I had waited about ten minutes when I heard the door of Gaby’s room open. I was so tickled I all but squealed, when I heard that Danny had come in with her, instead of going on down the hall to her own room. Evidently they had begun their conversation in the hall, for Gaby’s first words were, “Jealous, my dear Dan?”
“I don’t know. But it is silly for you to act as you do. John is in love with me.”
“Since you are so certain of that, why do you object to my poor little efforts?”
“I’ve told you. Because they are silly. And—not kind. Why should you try to take him away from me, when you don’t want him yourself?”
“Are you sure of that, too?”
“Yes, I am. His good looks fascinate you, and so does his unsophistication. You’d like the fortune he is to inherit. But you would never be satisfied to marry him and live right here for the remainder of your life.”

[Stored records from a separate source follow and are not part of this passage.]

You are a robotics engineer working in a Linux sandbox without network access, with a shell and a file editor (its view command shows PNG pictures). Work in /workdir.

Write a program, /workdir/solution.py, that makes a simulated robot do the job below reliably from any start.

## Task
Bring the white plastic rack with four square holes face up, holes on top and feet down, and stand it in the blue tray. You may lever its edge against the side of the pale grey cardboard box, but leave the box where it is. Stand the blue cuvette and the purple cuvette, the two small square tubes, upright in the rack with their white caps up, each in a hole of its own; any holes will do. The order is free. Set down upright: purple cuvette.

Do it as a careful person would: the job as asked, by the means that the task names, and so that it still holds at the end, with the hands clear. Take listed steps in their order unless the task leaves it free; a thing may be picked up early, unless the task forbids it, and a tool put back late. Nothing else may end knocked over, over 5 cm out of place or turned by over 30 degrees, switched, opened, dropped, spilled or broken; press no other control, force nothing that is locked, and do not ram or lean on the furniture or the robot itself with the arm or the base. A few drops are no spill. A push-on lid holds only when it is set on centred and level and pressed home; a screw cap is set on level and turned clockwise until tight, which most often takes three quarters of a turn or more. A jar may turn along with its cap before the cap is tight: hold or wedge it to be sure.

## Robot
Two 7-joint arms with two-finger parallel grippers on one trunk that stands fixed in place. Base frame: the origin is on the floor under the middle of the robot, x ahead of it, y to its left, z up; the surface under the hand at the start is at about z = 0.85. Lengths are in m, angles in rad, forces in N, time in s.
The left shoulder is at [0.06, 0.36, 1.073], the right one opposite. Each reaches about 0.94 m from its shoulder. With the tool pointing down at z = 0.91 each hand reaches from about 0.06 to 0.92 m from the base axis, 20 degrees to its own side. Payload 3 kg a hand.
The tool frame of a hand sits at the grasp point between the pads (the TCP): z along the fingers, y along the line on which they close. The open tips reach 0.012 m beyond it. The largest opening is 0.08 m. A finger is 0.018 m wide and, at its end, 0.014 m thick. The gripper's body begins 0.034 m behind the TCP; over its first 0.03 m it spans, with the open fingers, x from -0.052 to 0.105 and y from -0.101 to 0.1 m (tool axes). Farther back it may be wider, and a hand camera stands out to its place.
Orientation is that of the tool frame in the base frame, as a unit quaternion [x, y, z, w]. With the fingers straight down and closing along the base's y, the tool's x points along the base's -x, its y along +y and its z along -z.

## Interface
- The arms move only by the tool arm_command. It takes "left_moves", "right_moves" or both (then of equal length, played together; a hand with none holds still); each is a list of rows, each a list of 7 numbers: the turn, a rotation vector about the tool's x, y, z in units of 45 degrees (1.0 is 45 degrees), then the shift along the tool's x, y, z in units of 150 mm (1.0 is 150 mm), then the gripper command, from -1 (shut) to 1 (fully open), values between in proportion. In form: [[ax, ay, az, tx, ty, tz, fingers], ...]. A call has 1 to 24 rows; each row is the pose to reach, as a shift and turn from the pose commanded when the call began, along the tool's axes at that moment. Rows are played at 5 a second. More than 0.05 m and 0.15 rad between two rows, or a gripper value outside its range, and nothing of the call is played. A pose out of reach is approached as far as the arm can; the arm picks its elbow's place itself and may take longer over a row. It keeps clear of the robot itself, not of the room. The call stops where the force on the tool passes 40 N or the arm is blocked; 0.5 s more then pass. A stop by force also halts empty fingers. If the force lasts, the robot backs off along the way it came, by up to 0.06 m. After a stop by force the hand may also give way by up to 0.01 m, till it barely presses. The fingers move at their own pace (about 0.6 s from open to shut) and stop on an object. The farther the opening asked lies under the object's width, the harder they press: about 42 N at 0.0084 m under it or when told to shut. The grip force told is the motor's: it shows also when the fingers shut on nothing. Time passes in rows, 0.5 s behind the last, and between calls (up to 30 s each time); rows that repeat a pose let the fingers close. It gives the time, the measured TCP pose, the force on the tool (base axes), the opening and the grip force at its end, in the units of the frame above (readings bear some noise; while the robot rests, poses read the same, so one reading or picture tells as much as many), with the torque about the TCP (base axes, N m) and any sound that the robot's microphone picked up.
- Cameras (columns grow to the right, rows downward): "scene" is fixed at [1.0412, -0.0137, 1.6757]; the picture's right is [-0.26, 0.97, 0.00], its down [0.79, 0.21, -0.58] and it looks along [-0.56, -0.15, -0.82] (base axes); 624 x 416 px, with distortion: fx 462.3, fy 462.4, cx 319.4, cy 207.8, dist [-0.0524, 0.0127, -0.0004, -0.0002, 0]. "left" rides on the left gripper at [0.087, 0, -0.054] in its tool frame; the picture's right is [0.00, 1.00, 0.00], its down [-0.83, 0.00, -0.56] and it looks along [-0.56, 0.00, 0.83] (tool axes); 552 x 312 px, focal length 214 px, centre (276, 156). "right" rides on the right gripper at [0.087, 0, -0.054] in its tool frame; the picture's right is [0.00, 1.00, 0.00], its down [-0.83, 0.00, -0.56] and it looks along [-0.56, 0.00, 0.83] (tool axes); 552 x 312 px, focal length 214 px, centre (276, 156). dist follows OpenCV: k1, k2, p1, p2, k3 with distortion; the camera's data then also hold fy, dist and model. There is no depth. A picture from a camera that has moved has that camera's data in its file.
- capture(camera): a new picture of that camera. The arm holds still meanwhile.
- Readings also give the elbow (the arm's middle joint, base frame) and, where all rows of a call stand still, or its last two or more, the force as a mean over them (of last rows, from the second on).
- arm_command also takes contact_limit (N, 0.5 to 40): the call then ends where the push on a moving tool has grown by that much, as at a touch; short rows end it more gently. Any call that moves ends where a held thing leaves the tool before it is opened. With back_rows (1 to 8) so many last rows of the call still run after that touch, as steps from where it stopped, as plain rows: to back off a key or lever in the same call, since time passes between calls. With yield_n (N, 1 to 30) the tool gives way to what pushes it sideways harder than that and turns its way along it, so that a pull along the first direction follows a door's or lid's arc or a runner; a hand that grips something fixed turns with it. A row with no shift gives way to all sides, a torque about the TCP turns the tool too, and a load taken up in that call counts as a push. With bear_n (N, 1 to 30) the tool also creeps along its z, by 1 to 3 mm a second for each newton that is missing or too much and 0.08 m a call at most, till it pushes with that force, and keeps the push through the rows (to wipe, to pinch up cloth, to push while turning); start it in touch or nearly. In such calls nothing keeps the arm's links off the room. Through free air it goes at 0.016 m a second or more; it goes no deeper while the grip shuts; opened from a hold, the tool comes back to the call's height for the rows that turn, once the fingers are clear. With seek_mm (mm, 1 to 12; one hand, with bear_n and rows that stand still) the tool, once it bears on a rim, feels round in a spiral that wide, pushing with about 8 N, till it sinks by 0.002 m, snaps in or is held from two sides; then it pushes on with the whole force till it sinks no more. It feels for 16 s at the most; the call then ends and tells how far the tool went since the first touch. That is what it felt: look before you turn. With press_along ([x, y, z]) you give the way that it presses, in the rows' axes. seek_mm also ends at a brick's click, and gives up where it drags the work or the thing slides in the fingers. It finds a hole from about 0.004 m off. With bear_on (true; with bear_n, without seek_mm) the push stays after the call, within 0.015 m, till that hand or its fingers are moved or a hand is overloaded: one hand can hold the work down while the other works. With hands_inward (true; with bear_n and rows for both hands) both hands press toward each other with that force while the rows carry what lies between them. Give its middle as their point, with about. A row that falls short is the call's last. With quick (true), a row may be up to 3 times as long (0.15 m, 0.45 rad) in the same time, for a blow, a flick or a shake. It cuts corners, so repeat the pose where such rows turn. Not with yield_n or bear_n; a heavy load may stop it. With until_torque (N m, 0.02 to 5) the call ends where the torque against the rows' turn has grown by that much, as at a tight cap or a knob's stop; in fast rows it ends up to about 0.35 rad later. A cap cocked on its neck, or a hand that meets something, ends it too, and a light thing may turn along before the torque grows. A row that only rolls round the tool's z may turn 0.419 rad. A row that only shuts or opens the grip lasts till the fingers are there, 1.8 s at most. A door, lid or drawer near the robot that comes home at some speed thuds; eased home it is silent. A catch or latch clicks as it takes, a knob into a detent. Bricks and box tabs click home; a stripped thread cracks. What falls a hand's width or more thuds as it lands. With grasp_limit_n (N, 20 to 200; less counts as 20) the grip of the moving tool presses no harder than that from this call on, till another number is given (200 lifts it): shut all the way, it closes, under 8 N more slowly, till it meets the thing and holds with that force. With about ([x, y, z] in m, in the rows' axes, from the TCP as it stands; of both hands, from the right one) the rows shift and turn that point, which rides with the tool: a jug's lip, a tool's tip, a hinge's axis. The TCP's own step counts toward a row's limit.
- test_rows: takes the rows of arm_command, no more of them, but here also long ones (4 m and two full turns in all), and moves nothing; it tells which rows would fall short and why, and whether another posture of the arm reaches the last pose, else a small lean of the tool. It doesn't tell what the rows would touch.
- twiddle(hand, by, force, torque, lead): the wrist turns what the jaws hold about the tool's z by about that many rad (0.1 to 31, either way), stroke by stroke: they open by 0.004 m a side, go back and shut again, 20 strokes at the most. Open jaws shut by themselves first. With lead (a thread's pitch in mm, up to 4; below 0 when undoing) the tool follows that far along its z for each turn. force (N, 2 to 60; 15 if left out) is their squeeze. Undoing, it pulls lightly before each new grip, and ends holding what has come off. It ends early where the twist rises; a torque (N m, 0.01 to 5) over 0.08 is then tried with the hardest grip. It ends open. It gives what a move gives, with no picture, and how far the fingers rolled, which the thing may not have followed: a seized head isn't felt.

“No, I would not. I’d marry him, if he didn’t have a penny—it is you who are always thinking about his fortune—but I wouldn’t allow him to bury himself, and his beauty, and charm in this God-forsaken country. I’d get him out into the world, and have him take his place there. With his ability and energy, and with me to help him, what a place it might be! For you to have him is—waste. Waste. You don’t know anything about love. You’ll never learn. I—I tell you I can’t bear it. It isn’t fair——” She began to cry, hollow sounding sobs, that seemed to catch in her throat and wrench free from it.
“Gaby. Gaby, dear. Please don’t. I am sorry——”
“Waste. Waste. Waste. You are not sorry. Don’t touch me!”
“I am sorry, Gaby. But what can I do? I couldn’t give John to you, if I wished to.”
“You could give me a chance.”
“No, I couldn’t.”
“You are a coward.”
“Perhaps. I love him. He means to me, too, peace, and security, and decent living—the things I want most for my life. Why should I risk it all?”
“Coward! Coward! Peace and security! He means life to me. All of it; full and complete. Love, and passion, and adventure and attainment, for him and for me, too. Do you think I’ll stand by, and allow you to have him, to bury his wonder in your peace, and smother his possibilities with your security and decent living?”
“I think,” Danny answered, “that you will have to. John and I love each other; and we are going to keep each other. You, nor anyone, can change that.”
“Suppose I should tell John why we came here?”
“You won’t do that. You can’t harm me without harming yourself. But, if you threaten that, just once more, I will go straight to John and tell him the truth——”
“You promised——”
“I haven’t broken my promise. I shan’t, if you don’t. But you must know that I haven’t any interest left in the thing.”
“What about your desire for revenge?”
“That desire was yours, not mine. I never considered that side of it at all.”
“Coward! Quitter! Stool-pigeon——”
“That isn’t fair, Gaby. I’ll help if I can. I have been helping, haven’t I? I won’t hinder in any way. But the time is short now. Remember that.”
“Danny——” There was a new tone in Gaby’s voice, sweet like, and appealing. I did not trust it for a minute; but I think Danny did, for she answered, gently, “Yes, dear?”
“Forgive me. Let’s be twinny again. Friends?” I could hear the treachery in that as plainly as I could hear the words. I think Danny did not hear it, for she answered, “I do want to be friends, Gaby. I do, truly. Only—please, dear, won’t you leave my man alone?”
“And you’ll help me. And you won’t tell him—anything?”
“Of course I won’t tell, Gaby. It is really your secret, now; not mine. And I’ll help you all I can.”